Eventually, the outgoing mayor, sometimes the target of strong criticism on his administration, emerged from this tragedy with a reputation as a public figure more positive than before, and more positive, which may seem an unfair comparison to some, than that of President Bush in those very same days.
The other person who comes to mind, less known especially outside the scope of the five New York City boroughs, is Peter J. Ganci, at that time Chief of New York’s Fire Department. Having immediately rushed to the WTC from his command post in Brooklyn with his friend, Dan Nigro, then Deputy Chief, Ganci gave start to the relief efforts. He was in the basement of the first tower when it collapsed, lucky to have survived. Meanwhile, convinced that the second tower would soon collapse, Ganci ordered the mayor and other commissioners to get to safety, remaining behind with the Rev. Mychal Judge, chaplain of the Fire Department, and William Feehan, first deputy commissioner. Then, according to reports by survivors, Ganci refused to leave his men, and when, moments later, his prediction came true, and the other tower then imploded, the three who had stayed behind to help others instantly perished.
More than three hundred forty-three firefighters died on 11 September 2001, and at least sixty-nine were of Italian origin; among the twenty-three policemen who died in the WTC, four had Italian surnames. If we were to add those of mixed ethnicity, one would easily surpass one hundred, perhaps one hundred twenty-five. Others in the Italian/American community of New York offered aid and assistance in the aftermath, such as a group of outreach counselors from the John D. Calandra Italian American Institute (Queens College, CUNY), whose Associate Director of Counseling and two additional counselors offered emotional and psychological therapy to more than one thousand survivors of the disastrous attack on the WTC.
At this juncture, the anniversary of September 11, 2001 will forever remind us that the notion of brotherhood, a feeling of reciprocity for our neighbor, both in the literal and figurative sense of the term, is the most efficient way to build an honest and fair world based on coexistence and respect towards the other. This reminds us today of what Dan Nigro, former Chief of Fire Department, recently stated, as quoted above: “While ignorance and hatred may have been the cause of the tragedy of 9/11, concern for one another and the spirit of shared values ultimately triumphed.”

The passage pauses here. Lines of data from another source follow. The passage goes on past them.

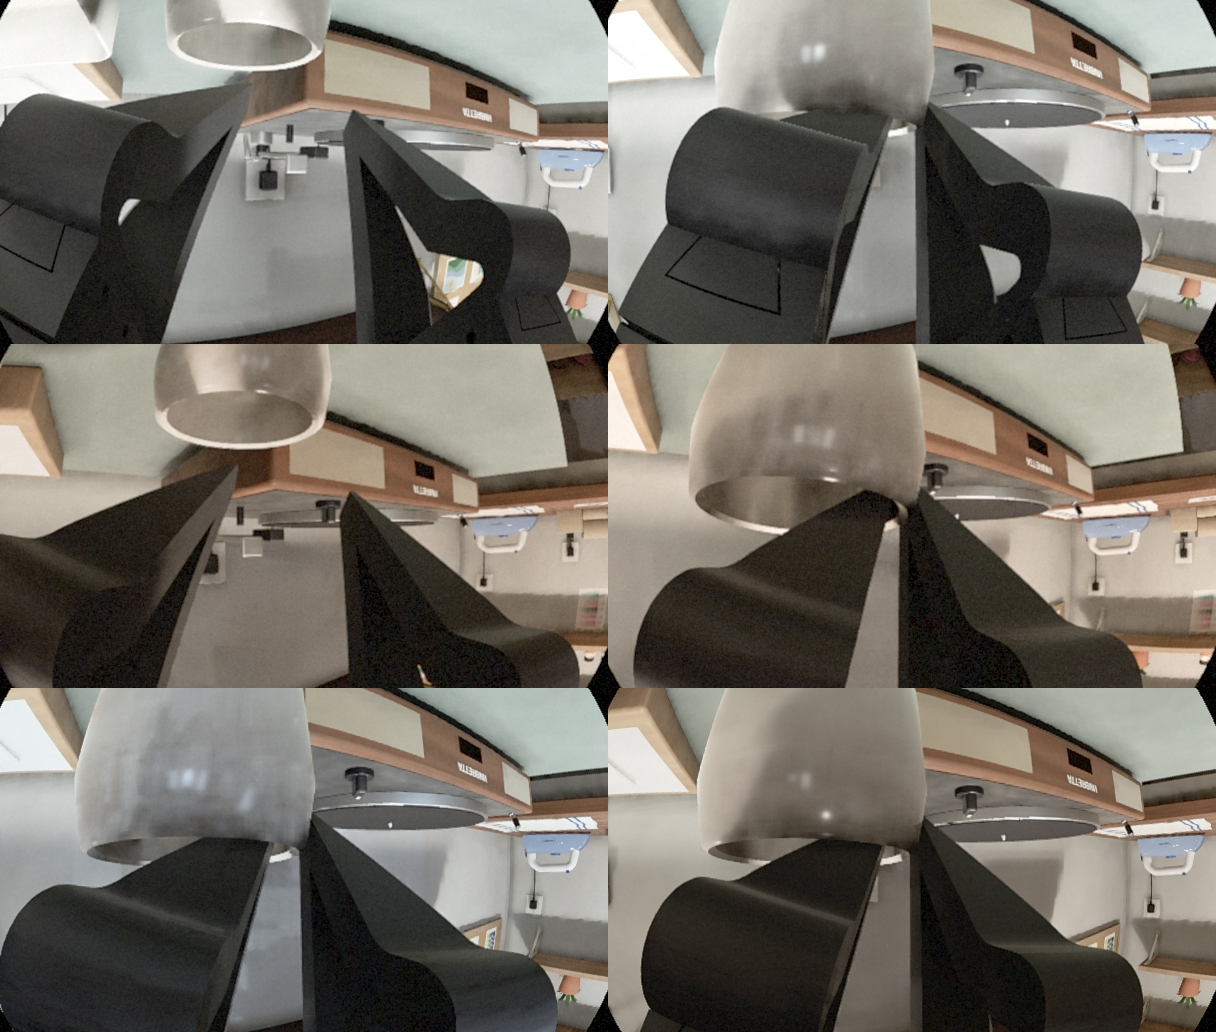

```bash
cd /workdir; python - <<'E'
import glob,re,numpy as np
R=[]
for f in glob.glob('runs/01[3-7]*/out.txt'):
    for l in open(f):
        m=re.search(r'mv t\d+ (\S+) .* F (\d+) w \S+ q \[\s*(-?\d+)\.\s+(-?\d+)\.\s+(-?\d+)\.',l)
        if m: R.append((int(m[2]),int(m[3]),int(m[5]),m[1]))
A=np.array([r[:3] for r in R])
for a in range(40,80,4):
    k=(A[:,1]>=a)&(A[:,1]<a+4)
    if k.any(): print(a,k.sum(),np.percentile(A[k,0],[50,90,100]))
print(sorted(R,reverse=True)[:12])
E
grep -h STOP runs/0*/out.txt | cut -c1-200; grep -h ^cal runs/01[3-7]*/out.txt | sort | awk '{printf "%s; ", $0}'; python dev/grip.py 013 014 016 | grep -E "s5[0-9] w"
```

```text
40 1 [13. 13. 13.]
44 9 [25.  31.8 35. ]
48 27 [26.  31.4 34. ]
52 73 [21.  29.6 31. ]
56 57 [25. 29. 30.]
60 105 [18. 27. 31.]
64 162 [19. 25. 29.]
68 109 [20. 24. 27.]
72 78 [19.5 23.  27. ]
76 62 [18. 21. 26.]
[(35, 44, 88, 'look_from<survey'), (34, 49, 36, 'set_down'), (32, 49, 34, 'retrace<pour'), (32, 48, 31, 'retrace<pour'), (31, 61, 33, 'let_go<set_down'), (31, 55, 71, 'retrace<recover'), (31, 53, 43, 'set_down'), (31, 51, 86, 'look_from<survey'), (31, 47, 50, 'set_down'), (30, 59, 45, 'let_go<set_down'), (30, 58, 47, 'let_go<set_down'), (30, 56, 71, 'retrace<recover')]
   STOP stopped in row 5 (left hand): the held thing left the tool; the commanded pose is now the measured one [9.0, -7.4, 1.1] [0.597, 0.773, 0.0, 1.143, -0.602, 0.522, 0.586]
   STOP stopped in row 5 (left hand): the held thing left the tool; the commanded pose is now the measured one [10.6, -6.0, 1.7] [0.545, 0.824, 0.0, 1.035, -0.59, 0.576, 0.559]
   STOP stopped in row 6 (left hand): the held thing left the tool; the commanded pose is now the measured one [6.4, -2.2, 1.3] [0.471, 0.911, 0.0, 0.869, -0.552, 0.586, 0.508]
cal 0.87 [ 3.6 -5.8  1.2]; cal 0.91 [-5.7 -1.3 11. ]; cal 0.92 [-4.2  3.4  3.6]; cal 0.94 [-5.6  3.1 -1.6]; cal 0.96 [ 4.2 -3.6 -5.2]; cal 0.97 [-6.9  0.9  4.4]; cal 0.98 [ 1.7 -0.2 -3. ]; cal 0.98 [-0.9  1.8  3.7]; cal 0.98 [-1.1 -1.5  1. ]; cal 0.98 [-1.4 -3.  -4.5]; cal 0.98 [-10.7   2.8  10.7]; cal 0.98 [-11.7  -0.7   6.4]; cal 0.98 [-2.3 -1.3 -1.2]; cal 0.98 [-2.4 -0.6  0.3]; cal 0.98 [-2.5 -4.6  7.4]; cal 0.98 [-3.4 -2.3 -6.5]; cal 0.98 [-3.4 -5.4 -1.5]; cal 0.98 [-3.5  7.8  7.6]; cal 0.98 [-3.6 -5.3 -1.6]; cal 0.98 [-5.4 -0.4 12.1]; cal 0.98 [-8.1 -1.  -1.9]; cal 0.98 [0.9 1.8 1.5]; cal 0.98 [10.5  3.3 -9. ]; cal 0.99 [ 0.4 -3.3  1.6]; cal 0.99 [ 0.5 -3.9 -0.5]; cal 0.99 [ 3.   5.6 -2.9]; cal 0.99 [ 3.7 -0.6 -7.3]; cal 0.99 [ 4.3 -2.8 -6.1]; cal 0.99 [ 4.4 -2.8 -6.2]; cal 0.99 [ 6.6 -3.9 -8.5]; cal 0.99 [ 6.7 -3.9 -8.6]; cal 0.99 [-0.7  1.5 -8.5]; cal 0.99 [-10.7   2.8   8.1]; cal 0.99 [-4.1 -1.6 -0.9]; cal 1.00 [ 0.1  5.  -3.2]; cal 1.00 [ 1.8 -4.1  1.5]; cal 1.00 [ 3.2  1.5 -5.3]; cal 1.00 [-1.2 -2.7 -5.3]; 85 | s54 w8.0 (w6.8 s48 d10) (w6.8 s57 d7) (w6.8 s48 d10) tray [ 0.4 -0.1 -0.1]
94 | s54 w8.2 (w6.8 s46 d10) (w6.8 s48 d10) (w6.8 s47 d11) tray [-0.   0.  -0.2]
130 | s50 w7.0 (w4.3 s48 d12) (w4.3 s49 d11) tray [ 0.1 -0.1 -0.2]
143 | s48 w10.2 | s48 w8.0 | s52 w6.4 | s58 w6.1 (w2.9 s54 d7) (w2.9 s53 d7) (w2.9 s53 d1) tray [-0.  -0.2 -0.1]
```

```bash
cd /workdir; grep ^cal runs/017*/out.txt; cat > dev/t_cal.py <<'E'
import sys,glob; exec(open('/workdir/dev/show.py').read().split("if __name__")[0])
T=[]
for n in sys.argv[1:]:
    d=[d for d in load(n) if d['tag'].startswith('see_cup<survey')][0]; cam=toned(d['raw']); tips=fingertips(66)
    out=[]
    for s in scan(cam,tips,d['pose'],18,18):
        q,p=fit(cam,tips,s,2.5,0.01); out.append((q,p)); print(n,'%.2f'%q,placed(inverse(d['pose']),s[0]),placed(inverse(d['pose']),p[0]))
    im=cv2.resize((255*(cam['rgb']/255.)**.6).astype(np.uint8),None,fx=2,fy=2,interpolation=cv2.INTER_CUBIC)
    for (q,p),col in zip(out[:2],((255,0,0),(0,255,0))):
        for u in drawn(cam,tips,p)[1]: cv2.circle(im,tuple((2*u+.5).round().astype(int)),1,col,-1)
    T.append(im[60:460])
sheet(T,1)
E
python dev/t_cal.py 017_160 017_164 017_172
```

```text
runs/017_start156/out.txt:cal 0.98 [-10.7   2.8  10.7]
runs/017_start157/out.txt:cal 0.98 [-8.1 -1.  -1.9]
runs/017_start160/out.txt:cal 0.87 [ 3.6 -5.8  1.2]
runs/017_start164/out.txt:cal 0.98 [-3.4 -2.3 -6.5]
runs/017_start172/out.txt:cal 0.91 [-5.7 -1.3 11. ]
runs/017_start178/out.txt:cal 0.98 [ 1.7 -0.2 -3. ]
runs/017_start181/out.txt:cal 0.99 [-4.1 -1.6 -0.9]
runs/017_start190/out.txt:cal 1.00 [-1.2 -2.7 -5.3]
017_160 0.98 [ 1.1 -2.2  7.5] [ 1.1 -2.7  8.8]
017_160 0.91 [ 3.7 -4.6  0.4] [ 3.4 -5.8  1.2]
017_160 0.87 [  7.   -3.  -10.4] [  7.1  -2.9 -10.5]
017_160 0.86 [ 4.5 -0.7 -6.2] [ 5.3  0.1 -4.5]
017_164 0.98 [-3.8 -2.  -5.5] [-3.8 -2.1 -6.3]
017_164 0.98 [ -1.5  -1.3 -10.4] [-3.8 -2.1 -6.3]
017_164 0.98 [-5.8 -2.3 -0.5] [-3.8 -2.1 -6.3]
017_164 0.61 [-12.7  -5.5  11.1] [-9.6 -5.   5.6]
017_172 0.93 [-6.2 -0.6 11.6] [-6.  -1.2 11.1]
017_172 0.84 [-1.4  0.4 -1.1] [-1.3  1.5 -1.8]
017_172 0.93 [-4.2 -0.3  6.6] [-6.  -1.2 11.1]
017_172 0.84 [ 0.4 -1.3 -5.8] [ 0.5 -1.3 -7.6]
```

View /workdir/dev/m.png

We Italian Americans—immigrants, children, and grandchildren that we may be—have learned this lesson of solidarity through the immigrant experience. And as we remember our ancestors who had endured for our benefit, so let us remember our brothers and sisters of September 11, 2001, Italians and non-Italians alike, who suffered the ultimate sacrifice so that others could be spared such an overwhelmingly violent and irrational end.